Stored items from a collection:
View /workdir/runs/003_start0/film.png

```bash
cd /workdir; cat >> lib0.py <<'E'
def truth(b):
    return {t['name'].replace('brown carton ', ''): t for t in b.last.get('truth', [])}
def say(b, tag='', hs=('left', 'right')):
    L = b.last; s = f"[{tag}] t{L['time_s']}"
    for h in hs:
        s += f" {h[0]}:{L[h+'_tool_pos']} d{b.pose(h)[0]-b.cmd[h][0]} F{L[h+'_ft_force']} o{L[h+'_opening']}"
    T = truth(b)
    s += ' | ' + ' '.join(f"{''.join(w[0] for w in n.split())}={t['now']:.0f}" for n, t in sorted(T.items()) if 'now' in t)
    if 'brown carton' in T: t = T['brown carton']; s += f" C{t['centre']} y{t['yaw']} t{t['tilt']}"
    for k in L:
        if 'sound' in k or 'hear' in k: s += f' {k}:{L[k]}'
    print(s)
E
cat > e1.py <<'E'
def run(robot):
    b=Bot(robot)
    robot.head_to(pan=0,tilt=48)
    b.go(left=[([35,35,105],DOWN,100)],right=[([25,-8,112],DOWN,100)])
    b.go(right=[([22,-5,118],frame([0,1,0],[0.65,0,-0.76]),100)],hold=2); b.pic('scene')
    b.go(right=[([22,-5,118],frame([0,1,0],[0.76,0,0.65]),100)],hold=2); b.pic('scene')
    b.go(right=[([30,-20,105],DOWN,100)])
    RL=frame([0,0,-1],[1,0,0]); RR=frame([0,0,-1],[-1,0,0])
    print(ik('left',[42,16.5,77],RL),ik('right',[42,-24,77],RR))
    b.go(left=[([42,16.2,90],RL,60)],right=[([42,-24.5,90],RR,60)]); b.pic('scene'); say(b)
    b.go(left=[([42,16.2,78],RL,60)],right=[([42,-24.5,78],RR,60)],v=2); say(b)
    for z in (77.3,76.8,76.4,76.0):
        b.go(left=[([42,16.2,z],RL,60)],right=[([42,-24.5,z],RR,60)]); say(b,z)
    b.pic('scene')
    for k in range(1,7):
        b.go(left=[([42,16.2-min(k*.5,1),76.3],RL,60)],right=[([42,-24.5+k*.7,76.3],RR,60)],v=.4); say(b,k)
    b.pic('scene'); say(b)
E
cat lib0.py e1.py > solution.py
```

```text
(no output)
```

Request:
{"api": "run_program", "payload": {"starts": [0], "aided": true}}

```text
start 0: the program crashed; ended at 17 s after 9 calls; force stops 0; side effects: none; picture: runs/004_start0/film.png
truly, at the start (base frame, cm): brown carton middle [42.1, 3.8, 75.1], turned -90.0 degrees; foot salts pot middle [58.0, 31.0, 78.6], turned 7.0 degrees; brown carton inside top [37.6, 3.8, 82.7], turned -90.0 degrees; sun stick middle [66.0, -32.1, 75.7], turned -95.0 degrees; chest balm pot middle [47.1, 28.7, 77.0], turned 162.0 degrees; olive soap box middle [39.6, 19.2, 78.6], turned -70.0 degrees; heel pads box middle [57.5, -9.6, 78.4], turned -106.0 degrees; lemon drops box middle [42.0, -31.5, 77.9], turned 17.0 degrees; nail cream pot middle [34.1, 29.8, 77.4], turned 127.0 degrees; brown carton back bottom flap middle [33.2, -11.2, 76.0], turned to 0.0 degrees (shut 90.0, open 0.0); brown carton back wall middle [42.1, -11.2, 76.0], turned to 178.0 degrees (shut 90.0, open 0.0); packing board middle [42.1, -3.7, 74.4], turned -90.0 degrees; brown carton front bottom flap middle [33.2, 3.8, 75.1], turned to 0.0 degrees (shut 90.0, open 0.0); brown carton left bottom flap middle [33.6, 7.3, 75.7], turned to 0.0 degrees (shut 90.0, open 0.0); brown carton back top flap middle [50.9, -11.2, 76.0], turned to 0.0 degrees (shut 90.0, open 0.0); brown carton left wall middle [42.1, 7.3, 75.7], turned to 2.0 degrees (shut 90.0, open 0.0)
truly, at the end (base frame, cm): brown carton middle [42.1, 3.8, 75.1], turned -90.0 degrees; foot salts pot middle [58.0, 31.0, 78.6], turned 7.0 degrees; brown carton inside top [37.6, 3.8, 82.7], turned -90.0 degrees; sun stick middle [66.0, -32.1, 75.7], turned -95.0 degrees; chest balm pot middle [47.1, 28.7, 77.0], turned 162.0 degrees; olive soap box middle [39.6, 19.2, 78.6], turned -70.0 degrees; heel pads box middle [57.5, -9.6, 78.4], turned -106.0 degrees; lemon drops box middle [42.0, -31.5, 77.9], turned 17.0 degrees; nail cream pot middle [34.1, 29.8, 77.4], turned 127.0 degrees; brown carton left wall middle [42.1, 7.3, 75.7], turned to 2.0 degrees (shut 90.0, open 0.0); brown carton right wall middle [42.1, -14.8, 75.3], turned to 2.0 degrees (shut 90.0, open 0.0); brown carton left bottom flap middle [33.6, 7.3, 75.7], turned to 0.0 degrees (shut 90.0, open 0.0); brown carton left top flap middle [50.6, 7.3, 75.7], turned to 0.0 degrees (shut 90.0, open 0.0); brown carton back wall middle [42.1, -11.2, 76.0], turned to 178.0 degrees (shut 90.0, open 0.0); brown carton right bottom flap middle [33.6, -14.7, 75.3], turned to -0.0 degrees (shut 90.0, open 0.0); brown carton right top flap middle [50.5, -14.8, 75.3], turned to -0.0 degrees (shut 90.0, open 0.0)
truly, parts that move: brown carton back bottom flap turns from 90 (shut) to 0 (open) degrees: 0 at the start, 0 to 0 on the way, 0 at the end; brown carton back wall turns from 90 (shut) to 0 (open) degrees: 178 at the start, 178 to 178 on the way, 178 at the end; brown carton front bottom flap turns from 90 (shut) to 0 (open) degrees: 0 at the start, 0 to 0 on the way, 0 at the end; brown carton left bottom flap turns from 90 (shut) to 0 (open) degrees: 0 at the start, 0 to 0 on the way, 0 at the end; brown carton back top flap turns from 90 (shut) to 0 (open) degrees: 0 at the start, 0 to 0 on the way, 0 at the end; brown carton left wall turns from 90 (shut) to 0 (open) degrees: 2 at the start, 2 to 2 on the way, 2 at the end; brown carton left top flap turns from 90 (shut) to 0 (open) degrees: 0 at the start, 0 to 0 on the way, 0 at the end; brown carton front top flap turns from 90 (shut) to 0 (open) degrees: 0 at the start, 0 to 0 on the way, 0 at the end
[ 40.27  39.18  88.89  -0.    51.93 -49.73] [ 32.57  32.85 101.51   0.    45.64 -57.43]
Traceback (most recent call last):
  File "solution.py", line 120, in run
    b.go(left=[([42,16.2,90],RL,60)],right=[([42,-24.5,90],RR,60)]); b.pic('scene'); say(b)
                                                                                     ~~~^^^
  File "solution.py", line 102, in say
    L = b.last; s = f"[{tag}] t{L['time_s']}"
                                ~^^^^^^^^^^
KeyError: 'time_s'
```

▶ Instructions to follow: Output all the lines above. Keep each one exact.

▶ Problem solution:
View /workdir/runs/003_start0/film.png

```bash
cd /workdir; cat >> lib0.py <<'E'
def truth(b):
    return {t['name'].replace('brown carton ', ''): t for t in b.last.get('truth', [])}
def say(b, tag='', hs=('left', 'right')):
    L = b.last; s = f"[{tag}] t{L['time_s']}"
    for h in hs:
        s += f" {h[0]}:{L[h+'_tool_pos']} d{b.pose(h)[0]-b.cmd[h][0]} F{L[h+'_ft_force']} o{L[h+'_opening']}"
    T = truth(b)
    s += ' | ' + ' '.join(f"{''.join(w[0] for w in n.split())}={t['now']:.0f}" for n, t in sorted(T.items()) if 'now' in t)
    if 'brown carton' in T: t = T['brown carton']; s += f" C{t['centre']} y{t['yaw']} t{t['tilt']}"
    for k in L:
        if 'sound' in k or 'hear' in k: s += f' {k}:{L[k]}'
    print(s)
E
cat > e1.py <<'E'
def run(robot):
    b=Bot(robot)
    robot.head_to(pan=0,tilt=48)
    b.go(left=[([35,35,105],DOWN,100)],right=[([25,-8,112],DOWN,100)])
    b.go(right=[([22,-5,118],frame([0,1,0],[0.65,0,-0.76]),100)],hold=2); b.pic('scene')
    b.go(right=[([22,-5,118],frame([0,1,0],[0.76,0,0.65]),100)],hold=2); b.pic('scene')
    b.go(right=[([30,-20,105],DOWN,100)])
    RL=frame([0,0,-1],[1,0,0]); RR=frame([0,0,-1],[-1,0,0])
    print(ik('left',[42,16.5,77],RL),ik('right',[42,-24,77],RR))
    b.go(left=[([42,16.2,90],RL,60)],right=[([42,-24.5,90],RR,60)]); b.pic('scene'); say(b)
    b.go(left=[([42,16.2,78],RL,60)],right=[([42,-24.5,78],RR,60)],v=2); say(b)
    for z in (77.3,76.8,76.4,76.0):
        b.go(left=[([42,16.2,z],RL,60)],right=[([42,-24.5,z],RR,60)]); say(b,z)
    b.pic('scene')
    for k in range(1,7):
        b.go(left=[([42,16.2-min(k*.5,1),76.3],RL,60)],right=[([42,-24.5+k*.7,76.3],RR,60)],v=.4); say(b,k)
    b.pic('scene'); say(b)
E
cat lib0.py e1.py > solution.py
```

```text
(no output)
```

Request:
{"api": "run_program", "payload": {"starts": [0], "aided": true}}

```text
start 0: the program crashed; ended at 17 s after 9 calls; force stops 0; side effects: none; picture: runs/004_start0/film.png
truly, at the start (base frame, cm): brown carton middle [42.1, 3.8, 75.1], turned -90.0 degrees; foot salts pot middle [58.0, 31.0, 78.6], turned 7.0 degrees; brown carton inside top [37.6, 3.8, 82.7], turned -90.0 degrees; sun stick middle [66.0, -32.1, 75.7], turned -95.0 degrees; chest balm pot middle [47.1, 28.7, 77.0], turned 162.0 degrees; olive soap box middle [39.6, 19.2, 78.6], turned -70.0 degrees; heel pads box middle [57.5, -9.6, 78.4], turned -106.0 degrees; lemon drops box middle [42.0, -31.5, 77.9], turned 17.0 degrees; nail cream pot middle [34.1, 29.8, 77.4], turned 127.0 degrees; brown carton back bottom flap middle [33.2, -11.2, 76.0], turned to 0.0 degrees (shut 90.0, open 0.0); brown carton back wall middle [42.1, -11.2, 76.0], turned to 178.0 degrees (shut 90.0, open 0.0); packing board middle [42.1, -3.7, 74.4], turned -90.0 degrees; brown carton front bottom flap middle [33.2, 3.8, 75.1], turned to 0.0 degrees (shut 90.0, open 0.0); brown carton left bottom flap middle [33.6, 7.3, 75.7], turned to 0.0 degrees (shut 90.0, open 0.0); brown carton back top flap middle [50.9, -11.2, 76.0], turned to 0.0 degrees (shut 90.0, open 0.0); brown carton left wall middle [42.1, 7.3, 75.7], turned to 2.0 degrees (shut 90.0, open 0.0)
truly, at the end (base frame, cm): brown carton middle [42.1, 3.8, 75.1], turned -90.0 degrees; foot salts pot middle [58.0, 31.0, 78.6], turned 7.0 degrees; brown carton inside top [37.6, 3.8, 82.7], turned -90.0 degrees; sun stick middle [66.0, -32.1, 75.7], turned -95.0 degrees; chest balm pot middle [47.1, 28.7, 77.0], turned 162.0 degrees; olive soap box middle [39.6, 19.2, 78.6], turned -70.0 degrees; heel pads box middle [57.5, -9.6, 78.4], turned -106.0 degrees; lemon drops box middle [42.0, -31.5, 77.9], turned 17.0 degrees; nail cream pot middle [34.1, 29.8, 77.4], turned 127.0 degrees; brown carton left wall middle [42.1, 7.3, 75.7], turned to 2.0 degrees (shut 90.0, open 0.0); brown carton right wall middle [42.1, -14.8, 75.3], turned to 2.0 degrees (shut 90.0, open 0.0); brown carton left bottom flap middle [33.6, 7.3, 75.7], turned to 0.0 degrees (shut 90.0, open 0.0); brown carton left top flap middle [50.6, 7.3, 75.7], turned to 0.0 degrees (shut 90.0, open 0.0); brown carton back wall middle [42.1, -11.2, 76.0], turned to 178.0 degrees (shut 90.0, open 0.0); brown carton right bottom flap middle [33.6, -14.7, 75.3], turned to -0.0 degrees (shut 90.0, open 0.0); brown carton right top flap middle [50.5, -14.8, 75.3], turned to -0.0 degrees (shut 90.0, open 0.0)
truly, parts that move: brown carton back bottom flap turns from 90 (shut) to 0 (open) degrees: 0 at the start, 0 to 0 on the way, 0 at the end; brown carton back wall turns from 90 (shut) to 0 (open) degrees: 178 at the start, 178 to 178 on the way, 178 at the end; brown carton front bottom flap turns from 90 (shut) to 0 (open) degrees: 0 at the start, 0 to 0 on the way, 0 at the end; brown carton left bottom flap turns from 90 (shut) to 0 (open) degrees: 0 at the start, 0 to 0 on the way, 0 at the end; brown carton back top flap turns from 90 (shut) to 0 (open) degrees: 0 at the start, 0 to 0 on the way, 0 at the end; brown carton left wall turns from 90 (shut) to 0 (open) degrees: 2 at the start, 2 to 2 on the way, 2 at the end; brown carton left top flap turns from 90 (shut) to 0 (open) degrees: 0 at the start, 0 to 0 on the way, 0 at the end; brown carton front top flap turns from 90 (shut) to 0 (open) degrees: 0 at the start, 0 to 0 on the way, 0 at the end
[ 40.27  39.18  88.89  -0.    51.93 -49.73] [ 32.57  32.85 101.51   0.    45.64 -57.43]
Traceback (most recent call last):
  File "solution.py", line 120, in run
    b.go(left=[([42,16.2,90],RL,60)],right=[([42,-24.5,90],RR,60)]); b.pic('scene'); say(b)
                                                                                     ~~~^^^
  File "solution.py", line 102, in say
    L = b.last; s = f"[{tag}] t{L['time_s']}"
                                ~^^^^^^^^^^
KeyError: 'time_s'
```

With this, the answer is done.